BOA-FÉ DO COMPRADOR
TRF-4 anula multa de empresa que comprou suprimentos de informática com suspeitas de descaminho

Sede do TRF-4 em Porto Alegre
Foto: Diego Beck/ACS/TRF-4

Por Jomar Martins (jomar@painelderiscos.com.br)

A jurisprudência superior diz, no efeito prático, que a empresa que adquire mercadoria estrangeira, internalizada no mercado por importador idôneo, não está legalmente obrigada a comprovar a regularidade na importação. Logo, não pode ser punida se ocorreu alguma irregularidade ou fraude nesta operação.

Nessa linha de entendimento, a 1ª Turma do Tribunal Regional Federal da 4ª Região (TRF-4) decidiu negar apelação da União (Fazenda Nacional), inconformada com a sentença que livrou uma empresa de informática de pagar multa no valor R$ 175,9 mil pela compra de suprimentos com indícios de fraude na importação, como alude o artigo 704 do Decreto 6.759/2009. A decisão se deu por maioria.

Aquisições de boa-fé

A empresa, com sede em Santa Maria (RS), ajuizou ação anulatória na 3ª Vara Federal de Santa Maria para desconstituir o auto de infração que lastreou a multa.

De relevante, a autora disse que adquiriu as mercadorias e insumos de boa-fé, por meio de três empresas estabelecidas no território nacional, com nota fiscal do mercado interno, desconhecendo a origem irregular das importações.

Sustentou a ilegalidade da autuação e da multa imputada sob argumento de culpa in vigilando – falta de atenção com o procedimento de outrem, cujo ato ilícito a empresa responsável deve arcar.

Empresas ‘‘noteiras’’ inativas

O juiz federal Rafael Tadeu Rocha da Silva julgou procedente a ação anulatória, por não vislumbrar qualquer ato concreto que revelasse conduta culposa ou dolosa, da parte autora a ação, na compra de produtos das três empresas fornecedoras, denominadas de ‘‘noteiras’’ pelo fisco federal.

Segundo o julgador, a inatividade das empresas ‘‘noteiras’’ é, de fato, anterior à data de emissão das notas fiscais de aquisição das mercadorias pela autora, embora ainda mantivessem o status de ‘‘aptas’’. Entretanto, não é razoável exigir que a empresa adquirente consulte a situação fiscal (atividade/inatividade) de cada fornecedor de produtos e serviços com quem negocia.
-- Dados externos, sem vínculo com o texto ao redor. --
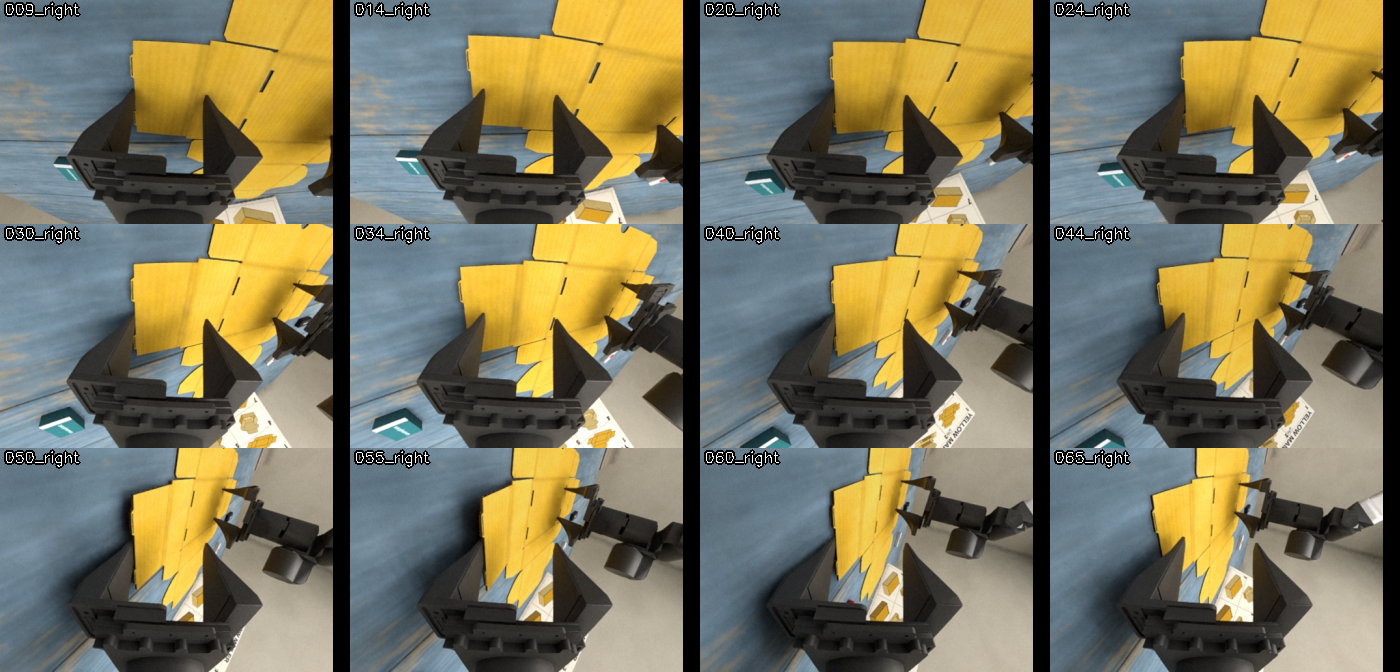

Apresentação de notas fiscais idôneas

‘‘É que, além de não se ter certeza acerca da facilidade/dificuldade ou celeridade da pesquisa, tal exigência da fiscalização poderá prejudicar e até mesmo inviabilizar a atividade econômica da empresa, que necessita também de rapidez em suas negociações’’, justificou na sentença.

No TRF-4, segundo grau da Justiça Federal da 4ª Região, o entendimento majoritário também não se afastou desta linha.

‘‘Tendo sido apresentadas notas fiscais idôneas à individualização das mercadorias apreendidas, e ausentes provas em sentido contrário por parte da Fiscalização, deve ser reconhecida a condição de adquirente de boa-fé da parte autora, não sendo suficiente para obstar tal reconhecimento eventual irregularidade por parte do importador’’, resumiu, no voto, a desembargadora-relatora Luciane Amaral Corrêa Münch, que negou provimento à apelação do fisco.

Voto divergente

O desembargador Marcelo De Nardi, que apresentou voto divergente e restou vencido neste julgamento, entendeu que a sentença deveria ser reformada, por vislumbrar indícios de ‘‘descaminho’’ – infração penal que consiste no não pagamento de tributos, taxas e contribuições legais exigidas para a entrada, saída ou consumo de mercadorias.

Para De Nardi, como a autora da ação é empresa especializada na venda de computadores e acessórios, incluindo telefones celulares, deveria diligenciar melhor a aquisição de suprimentos. Afinal, este mercado, notoriamente, segundo o magistrado, é caracterizado por descaminho, o que a obrigaria a maiores cautelas no agir comercial e compatibilidade com as exigências fiscais e aduaneiras.

‘‘Neste caso, a situação irregular das fornecedoras da apelante era pública e lhe era exigível a diligência quanto à origem dos produtos adquiridos, no contexto de atividade comercial caracterizada por grande número de fraudes de importação. Deve ser julgada procedente a apelação, invertidos os ônus da sucumbência’’, cravou no voto minoritário.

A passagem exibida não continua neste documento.